- Trade advertisement
- Directed by: George King
- Written by: H. F. Maltby; Brock Williams (play);
- Produced by: George King
- Starring: Zasu Pitts; Claude Dampier; Mark Daly;
- Cinematography: Jack Parker
- Music by: Colin Wark
- Production company: Embassy Pictures
- Distributed by: Sound City Films
- Release date: 17 February 1937;
- Running time: 69 minutes
- Country: United Kingdom
- Language: English

= Wanted! =

Wanted! is a 1937 British comedy film directed by George King and starring Zasu Pitts, Claude Dampier and Mark Daly. It was written by H. F. Maltby from the play by Brock Williams, and was made at Shepperton Studios as a quota quickie.

== Preservation status ==
The British Film Institute National Archive holds a collection of ephemera and stills but no film or video materials.

==Premise==
The Oatfields, a married couple, are mistaken for jewel thieves and forced to go to a party. The husband accidentally turns on the burglar alarm and the real criminals are apprehended.

==Cast==
- Zasu Pitts as Winnie Oatfield
- Claude Dampier as Henry Oatfield
- Mark Daly as Mr. Smithers
- Norma Varden as Mrs. Smithers
- Finlay Currie as Uncle Mart
- Kathleen Harrison as Belinda
- Billy Holland as Harry the Hick
- Stella Bonheur as Baby Face
- Billy Bray as Sparrow Hawkins
- Arthur Goullet as Bonelli
- Alfred Wellesley as Lord Hotbury
- Mabel Twemlow as Lady Hotbury
- D.J. Williams as Captain McTurk
- Bryan Herbert as Police Constable Gribble

== Reception ==
The Monthly Film Bulletin wrote: "A good slick production. The East End scenes in a fog are particularly well photographed. Claude Dampier and Zasu Re both have parts which suit them completely, and both make the most of them."

Kine Weekly wrote: "Amusing comedy crime melodrama ... Zasu Pitts and Claude Dampier, inimitable exponents of humorous timidity, team up successtully, but they get very little support from the story, and not much from the director. There is little contrast to their fooling apart from a few commonplace crime burlesque sequences, hence a certain flatness and sketchiness of the entertainment. ... Lacking in pep, snap and contrast, the film is little more than a conventional, mildly amusing domestic playlet with half-hearted gangster trimmings."

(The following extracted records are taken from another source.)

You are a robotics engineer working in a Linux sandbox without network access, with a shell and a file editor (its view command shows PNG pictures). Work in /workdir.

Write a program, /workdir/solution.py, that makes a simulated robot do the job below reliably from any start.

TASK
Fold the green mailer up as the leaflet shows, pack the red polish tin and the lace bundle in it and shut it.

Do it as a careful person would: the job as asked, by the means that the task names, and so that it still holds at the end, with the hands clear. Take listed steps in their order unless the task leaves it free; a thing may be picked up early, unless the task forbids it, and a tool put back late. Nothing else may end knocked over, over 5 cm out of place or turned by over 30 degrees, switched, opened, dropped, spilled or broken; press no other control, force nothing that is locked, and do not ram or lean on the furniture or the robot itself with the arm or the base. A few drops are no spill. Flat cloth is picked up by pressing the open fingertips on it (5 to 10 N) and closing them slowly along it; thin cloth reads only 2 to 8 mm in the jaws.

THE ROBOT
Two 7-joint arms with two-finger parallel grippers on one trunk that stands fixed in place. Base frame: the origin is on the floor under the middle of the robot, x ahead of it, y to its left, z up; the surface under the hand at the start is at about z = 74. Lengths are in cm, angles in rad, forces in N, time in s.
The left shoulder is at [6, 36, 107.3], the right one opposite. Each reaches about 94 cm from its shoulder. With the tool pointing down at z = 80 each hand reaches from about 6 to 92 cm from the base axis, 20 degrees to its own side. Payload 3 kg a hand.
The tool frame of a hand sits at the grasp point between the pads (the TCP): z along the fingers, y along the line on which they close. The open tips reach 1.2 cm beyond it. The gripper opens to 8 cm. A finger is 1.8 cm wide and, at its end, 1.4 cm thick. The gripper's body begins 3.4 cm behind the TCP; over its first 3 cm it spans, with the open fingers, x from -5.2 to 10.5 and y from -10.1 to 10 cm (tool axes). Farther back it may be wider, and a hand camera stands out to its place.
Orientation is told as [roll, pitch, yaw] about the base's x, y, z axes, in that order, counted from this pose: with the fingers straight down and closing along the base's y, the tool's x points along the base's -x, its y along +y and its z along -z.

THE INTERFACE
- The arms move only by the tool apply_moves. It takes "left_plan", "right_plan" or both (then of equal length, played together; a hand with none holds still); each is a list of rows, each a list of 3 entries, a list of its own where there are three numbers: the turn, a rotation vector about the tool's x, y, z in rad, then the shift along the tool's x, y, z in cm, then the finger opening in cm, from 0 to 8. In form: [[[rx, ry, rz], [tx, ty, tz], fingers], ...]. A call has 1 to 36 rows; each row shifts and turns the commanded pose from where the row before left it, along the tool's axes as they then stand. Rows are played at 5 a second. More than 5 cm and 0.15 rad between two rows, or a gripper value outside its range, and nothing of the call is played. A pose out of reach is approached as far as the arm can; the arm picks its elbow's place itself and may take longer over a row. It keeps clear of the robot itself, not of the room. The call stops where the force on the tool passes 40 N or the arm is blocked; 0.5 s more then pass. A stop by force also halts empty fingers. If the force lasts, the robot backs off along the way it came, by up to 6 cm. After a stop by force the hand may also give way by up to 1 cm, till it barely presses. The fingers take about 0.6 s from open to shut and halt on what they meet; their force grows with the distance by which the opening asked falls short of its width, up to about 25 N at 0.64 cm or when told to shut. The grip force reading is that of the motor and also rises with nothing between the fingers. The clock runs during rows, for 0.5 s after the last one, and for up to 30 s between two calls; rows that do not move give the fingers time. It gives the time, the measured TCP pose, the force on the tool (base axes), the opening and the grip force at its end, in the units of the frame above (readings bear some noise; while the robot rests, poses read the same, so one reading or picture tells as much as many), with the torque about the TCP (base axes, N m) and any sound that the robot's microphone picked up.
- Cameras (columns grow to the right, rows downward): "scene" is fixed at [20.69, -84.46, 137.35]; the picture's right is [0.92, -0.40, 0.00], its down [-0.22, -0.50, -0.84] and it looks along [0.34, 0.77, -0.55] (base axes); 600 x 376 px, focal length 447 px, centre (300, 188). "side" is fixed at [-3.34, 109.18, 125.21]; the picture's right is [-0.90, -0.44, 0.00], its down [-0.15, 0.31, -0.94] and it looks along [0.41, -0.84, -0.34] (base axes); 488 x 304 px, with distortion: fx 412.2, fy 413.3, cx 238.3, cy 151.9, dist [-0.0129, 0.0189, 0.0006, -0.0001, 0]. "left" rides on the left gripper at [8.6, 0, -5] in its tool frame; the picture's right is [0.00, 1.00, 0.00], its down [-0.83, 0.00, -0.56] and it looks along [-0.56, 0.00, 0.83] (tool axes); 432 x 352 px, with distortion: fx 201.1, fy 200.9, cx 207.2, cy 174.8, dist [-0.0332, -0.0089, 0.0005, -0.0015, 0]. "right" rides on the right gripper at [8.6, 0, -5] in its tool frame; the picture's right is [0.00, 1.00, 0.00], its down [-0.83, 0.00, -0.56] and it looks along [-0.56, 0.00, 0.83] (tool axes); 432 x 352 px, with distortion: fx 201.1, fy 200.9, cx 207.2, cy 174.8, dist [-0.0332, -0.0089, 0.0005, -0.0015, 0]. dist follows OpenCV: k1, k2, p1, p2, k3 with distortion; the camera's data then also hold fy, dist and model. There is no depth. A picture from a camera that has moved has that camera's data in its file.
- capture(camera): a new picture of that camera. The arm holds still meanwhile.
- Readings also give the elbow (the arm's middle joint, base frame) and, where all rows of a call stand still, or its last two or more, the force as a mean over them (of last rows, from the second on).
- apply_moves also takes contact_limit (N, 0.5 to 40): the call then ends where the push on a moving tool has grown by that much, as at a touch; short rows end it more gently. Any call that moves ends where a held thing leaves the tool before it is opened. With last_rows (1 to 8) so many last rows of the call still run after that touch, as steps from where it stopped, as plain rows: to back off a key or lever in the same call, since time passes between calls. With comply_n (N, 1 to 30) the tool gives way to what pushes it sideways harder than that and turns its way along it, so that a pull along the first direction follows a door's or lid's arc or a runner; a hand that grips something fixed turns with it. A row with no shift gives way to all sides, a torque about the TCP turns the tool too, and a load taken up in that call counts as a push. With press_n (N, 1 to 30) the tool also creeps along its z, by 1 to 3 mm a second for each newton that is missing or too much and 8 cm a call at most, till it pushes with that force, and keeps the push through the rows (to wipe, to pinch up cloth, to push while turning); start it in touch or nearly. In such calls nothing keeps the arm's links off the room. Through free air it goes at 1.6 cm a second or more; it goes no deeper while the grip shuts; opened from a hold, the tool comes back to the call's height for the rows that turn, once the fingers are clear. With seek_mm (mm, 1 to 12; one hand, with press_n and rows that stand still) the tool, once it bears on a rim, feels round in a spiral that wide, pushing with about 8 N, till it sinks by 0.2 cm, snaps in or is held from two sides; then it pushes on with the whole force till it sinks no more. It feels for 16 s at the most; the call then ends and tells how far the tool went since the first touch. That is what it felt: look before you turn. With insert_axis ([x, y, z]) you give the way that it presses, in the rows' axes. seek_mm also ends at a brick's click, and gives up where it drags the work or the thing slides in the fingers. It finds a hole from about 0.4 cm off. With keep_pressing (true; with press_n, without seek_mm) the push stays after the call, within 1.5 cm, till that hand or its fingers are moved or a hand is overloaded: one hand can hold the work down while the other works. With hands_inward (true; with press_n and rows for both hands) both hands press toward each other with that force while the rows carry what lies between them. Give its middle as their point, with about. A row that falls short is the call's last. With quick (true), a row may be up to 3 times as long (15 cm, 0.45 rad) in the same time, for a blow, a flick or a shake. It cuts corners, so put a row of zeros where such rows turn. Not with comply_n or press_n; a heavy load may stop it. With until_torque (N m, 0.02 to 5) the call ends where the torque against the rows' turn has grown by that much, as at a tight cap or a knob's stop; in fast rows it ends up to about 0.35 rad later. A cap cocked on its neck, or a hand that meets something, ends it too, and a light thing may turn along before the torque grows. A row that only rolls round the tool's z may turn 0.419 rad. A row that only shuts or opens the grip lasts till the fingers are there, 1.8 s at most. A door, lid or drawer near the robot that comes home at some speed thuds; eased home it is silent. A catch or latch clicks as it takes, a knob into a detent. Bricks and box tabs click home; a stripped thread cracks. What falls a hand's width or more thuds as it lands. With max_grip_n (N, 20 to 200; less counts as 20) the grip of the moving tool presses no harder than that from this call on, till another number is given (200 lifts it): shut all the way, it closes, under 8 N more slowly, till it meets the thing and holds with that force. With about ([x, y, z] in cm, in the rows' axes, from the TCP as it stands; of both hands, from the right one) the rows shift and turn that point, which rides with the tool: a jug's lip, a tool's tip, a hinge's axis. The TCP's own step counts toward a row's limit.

The Daily Film Renter wrote: "Main entertainment springs from teaming of Zasu Pitts and Claude Dampier, who manage to extract laughs from not overbright material, and project characteristic personalities through familiar narrative morass concerning inevitable jewel robbery. ... Having taken the trouble to bring Zastu Pitts all the way from Hollywood, it is rather a pity the sponsors of this production could not have provided her with something more worthwhile in the way of story material."